Gana Biden, al fin

En muchas ciudades americanas finalmente se celebra: muchas mujeres, muchos jóvenes, bastantes afroamericanos y en general quienes representan la parte más positiva de la sociedad estadounidense están exultantes. Compartible, porque el veredicto electoral derrota al horrendo Trump.
Han sido las presidenciales de los records: Biden ha sido el presidente más votado en la historia.

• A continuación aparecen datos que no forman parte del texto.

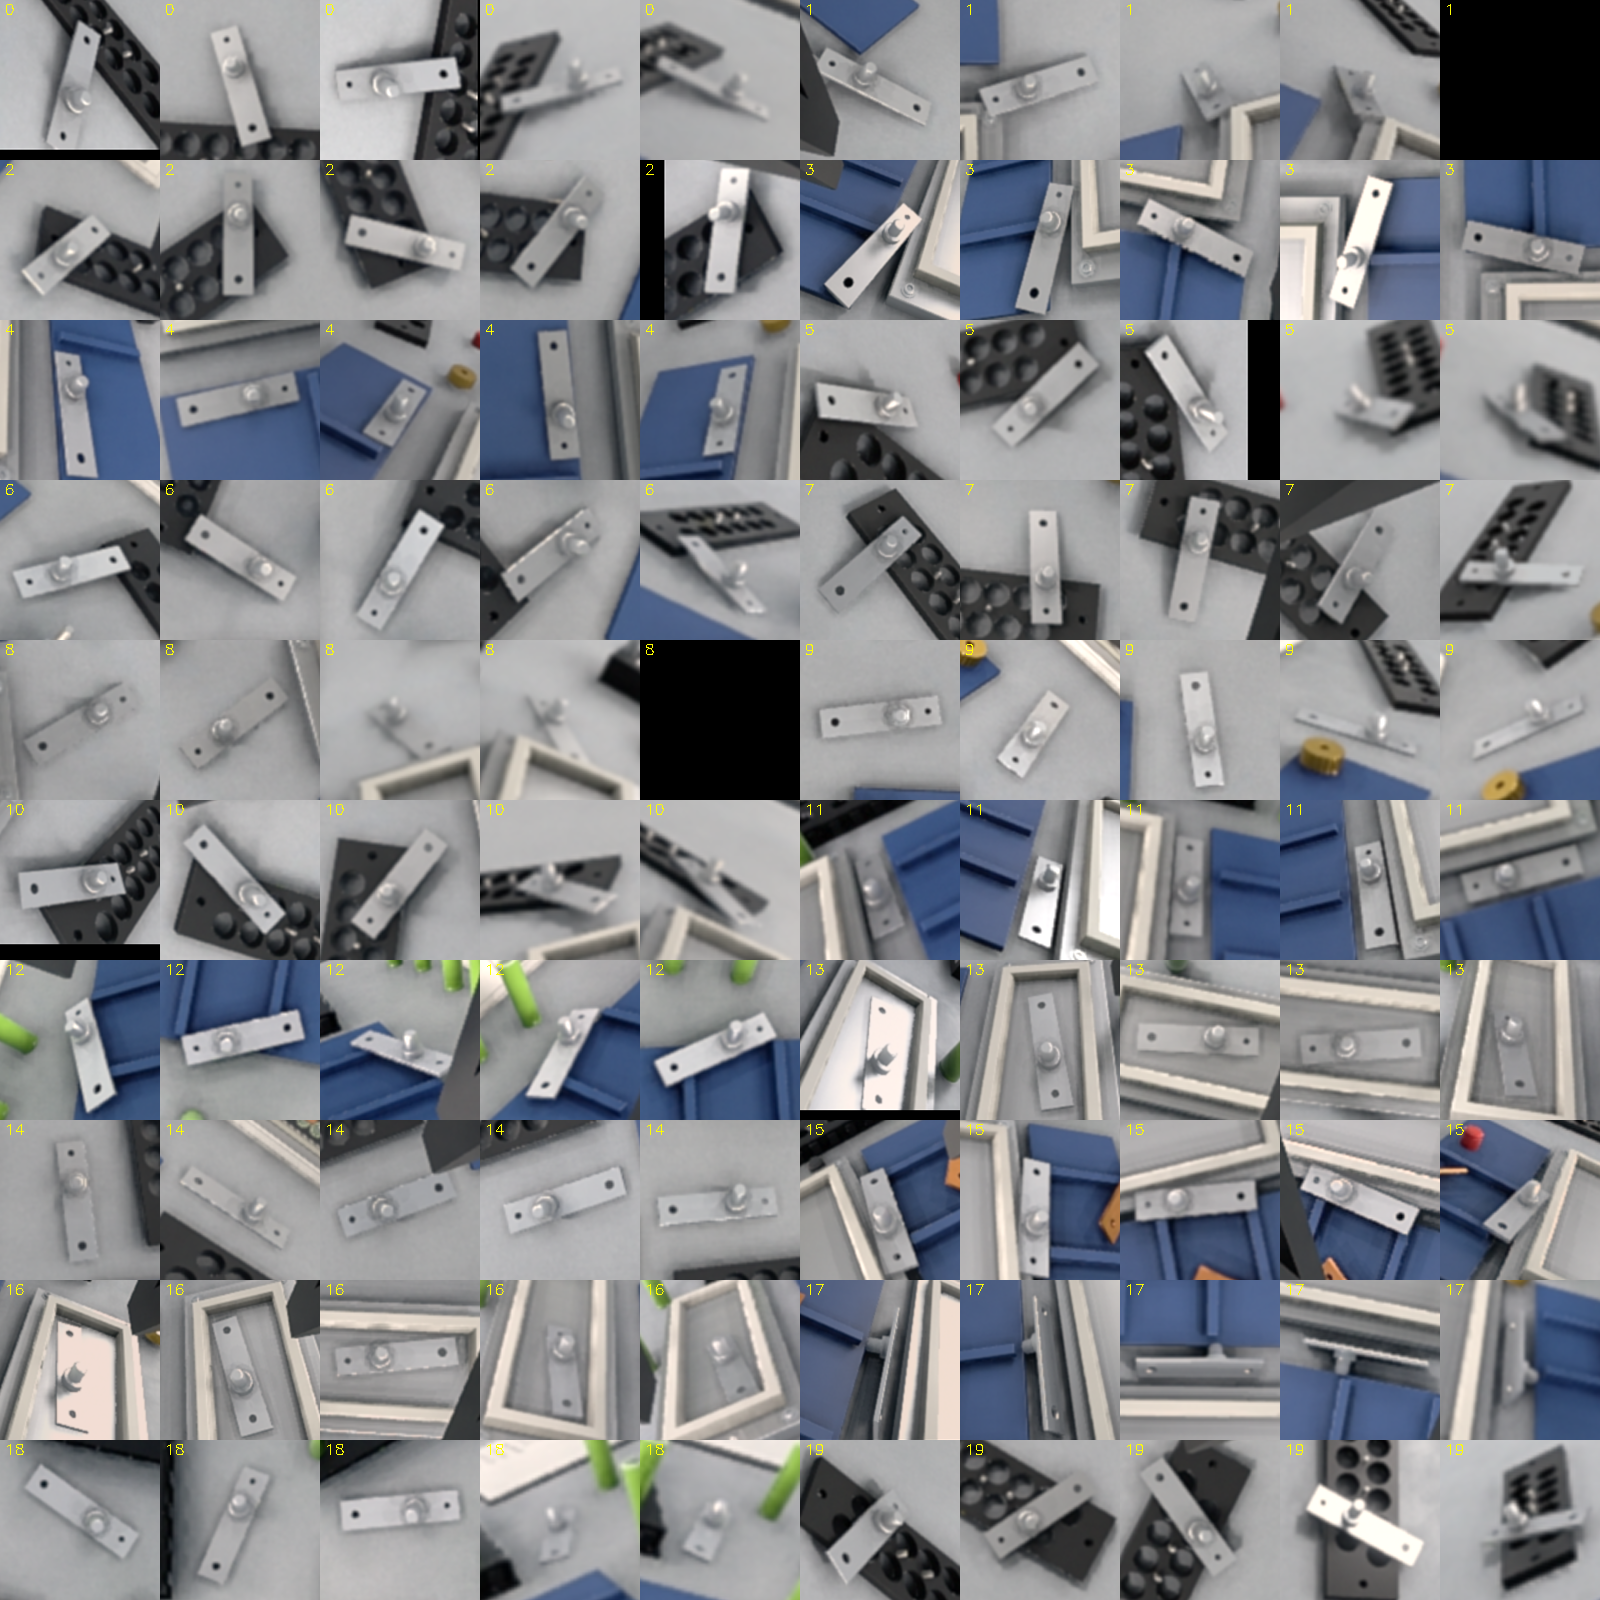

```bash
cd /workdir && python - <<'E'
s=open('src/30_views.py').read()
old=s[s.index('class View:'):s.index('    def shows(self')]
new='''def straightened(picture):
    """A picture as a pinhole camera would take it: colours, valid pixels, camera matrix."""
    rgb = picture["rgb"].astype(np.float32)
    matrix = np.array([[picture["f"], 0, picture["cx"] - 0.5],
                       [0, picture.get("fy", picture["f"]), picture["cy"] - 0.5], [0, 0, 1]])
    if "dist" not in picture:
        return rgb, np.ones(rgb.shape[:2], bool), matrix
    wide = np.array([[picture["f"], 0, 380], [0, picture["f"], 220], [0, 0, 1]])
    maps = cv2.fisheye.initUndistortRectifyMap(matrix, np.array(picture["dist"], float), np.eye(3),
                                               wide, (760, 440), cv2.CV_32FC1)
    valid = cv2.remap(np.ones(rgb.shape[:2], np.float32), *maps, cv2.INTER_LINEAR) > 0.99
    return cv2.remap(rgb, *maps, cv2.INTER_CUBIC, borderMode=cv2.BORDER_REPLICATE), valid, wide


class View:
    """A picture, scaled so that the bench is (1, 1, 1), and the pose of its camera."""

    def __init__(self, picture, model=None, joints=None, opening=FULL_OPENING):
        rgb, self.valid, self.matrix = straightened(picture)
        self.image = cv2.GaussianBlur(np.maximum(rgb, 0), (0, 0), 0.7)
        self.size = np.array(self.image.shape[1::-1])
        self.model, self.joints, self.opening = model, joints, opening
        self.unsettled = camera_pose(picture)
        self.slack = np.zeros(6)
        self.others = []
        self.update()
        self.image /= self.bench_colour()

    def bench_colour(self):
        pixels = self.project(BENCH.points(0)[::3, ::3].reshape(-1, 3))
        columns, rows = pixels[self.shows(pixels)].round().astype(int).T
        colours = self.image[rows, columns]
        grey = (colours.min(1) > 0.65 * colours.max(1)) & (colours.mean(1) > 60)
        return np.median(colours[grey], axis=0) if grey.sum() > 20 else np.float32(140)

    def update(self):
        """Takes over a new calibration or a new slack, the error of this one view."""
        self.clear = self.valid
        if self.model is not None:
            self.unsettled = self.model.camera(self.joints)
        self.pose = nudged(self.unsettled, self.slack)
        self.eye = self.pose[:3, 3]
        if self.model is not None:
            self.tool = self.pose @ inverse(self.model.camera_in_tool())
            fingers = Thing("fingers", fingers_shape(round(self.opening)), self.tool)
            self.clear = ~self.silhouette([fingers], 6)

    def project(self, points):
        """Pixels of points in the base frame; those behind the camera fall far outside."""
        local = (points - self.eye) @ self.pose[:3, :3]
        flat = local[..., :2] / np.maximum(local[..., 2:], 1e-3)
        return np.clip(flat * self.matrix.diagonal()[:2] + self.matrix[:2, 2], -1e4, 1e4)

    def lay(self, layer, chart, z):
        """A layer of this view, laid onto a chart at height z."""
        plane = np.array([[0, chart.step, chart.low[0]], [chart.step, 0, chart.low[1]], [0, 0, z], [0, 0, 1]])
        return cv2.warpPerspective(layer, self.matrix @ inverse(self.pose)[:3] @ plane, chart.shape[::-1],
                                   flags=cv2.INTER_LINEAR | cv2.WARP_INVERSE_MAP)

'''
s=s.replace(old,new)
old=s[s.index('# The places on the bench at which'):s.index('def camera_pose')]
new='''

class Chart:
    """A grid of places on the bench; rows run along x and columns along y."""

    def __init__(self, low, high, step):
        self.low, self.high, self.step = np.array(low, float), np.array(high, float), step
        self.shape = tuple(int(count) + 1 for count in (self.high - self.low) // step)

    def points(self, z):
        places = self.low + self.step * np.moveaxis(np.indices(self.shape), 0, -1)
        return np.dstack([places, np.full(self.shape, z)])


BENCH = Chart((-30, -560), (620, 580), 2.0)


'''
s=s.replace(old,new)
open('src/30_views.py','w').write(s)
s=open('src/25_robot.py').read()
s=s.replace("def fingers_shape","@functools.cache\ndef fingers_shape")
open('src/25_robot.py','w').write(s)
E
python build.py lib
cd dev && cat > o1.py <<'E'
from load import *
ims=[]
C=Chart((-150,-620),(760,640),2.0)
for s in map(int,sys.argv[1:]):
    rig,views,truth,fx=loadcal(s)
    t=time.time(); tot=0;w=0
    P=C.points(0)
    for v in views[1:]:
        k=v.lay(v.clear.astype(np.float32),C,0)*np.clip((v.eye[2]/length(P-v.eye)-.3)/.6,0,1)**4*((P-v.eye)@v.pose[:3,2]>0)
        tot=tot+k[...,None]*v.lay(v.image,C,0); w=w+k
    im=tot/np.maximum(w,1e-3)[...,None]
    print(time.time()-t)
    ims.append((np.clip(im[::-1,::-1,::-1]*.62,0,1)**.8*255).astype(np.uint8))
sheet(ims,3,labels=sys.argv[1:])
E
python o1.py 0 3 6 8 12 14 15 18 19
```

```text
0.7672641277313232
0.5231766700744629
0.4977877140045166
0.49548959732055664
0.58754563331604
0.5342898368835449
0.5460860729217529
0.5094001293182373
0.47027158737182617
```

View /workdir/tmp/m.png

Pero parece evidente que los más de 75 millones de votos que obtiene no son para él sino en contra de Trump. En una de las elecciones más participadas de la historia, premian a uno de los candidatos menos carismáticos que se haya presentado jamás. Por primera vez, las grandes cadenas de televisión han cortado un discurso del Presidente afirmando, sin medias tintas, que estaba mintiendo a propósito de los presuntos fraudes electorales que, también por primera vez de forma tan vehemente, son impugnados por el (ex) máximo representante del Estado. Por primera vez, un Presidente saliente no reconoce la derrota e infringe el rito democrático más importante, el de una alternancia pacífica en la Casa Blanca. A esto llega la enfermedad que corroe la democracia más grande del mundo, modelo para todas las demás que, en torno a este liderazgo, son parte del sistema democrático global. Es una enfermedad que viene de lejos y no empieza con Trump, aunque la perversidad del incendiario de la peluca haya acelerado la situación.
La decadencia en curso es una llaga de la democracia en la que meten el dedo los otros grandes opresores. En efecto, Pekín declara que espera a los resultados oficiales para felicitar al vencedor.
Otro record de EEUU en 2020: una mujer, de origen jamaicano e indio además, llega a la vicepresidencia. Y declara que, en efecto, es la primera vez pero no será la última. Los dominantes decadentes más sagaces han entendido que en la crisis del sistema apostar por representantes del género femenino es conveniente. Involucra más y sugiere la idea de que se tiene algún proyecto de futuro mejor. Y, la verdad, Kamala Harris ha movilizado bastante más que Biden.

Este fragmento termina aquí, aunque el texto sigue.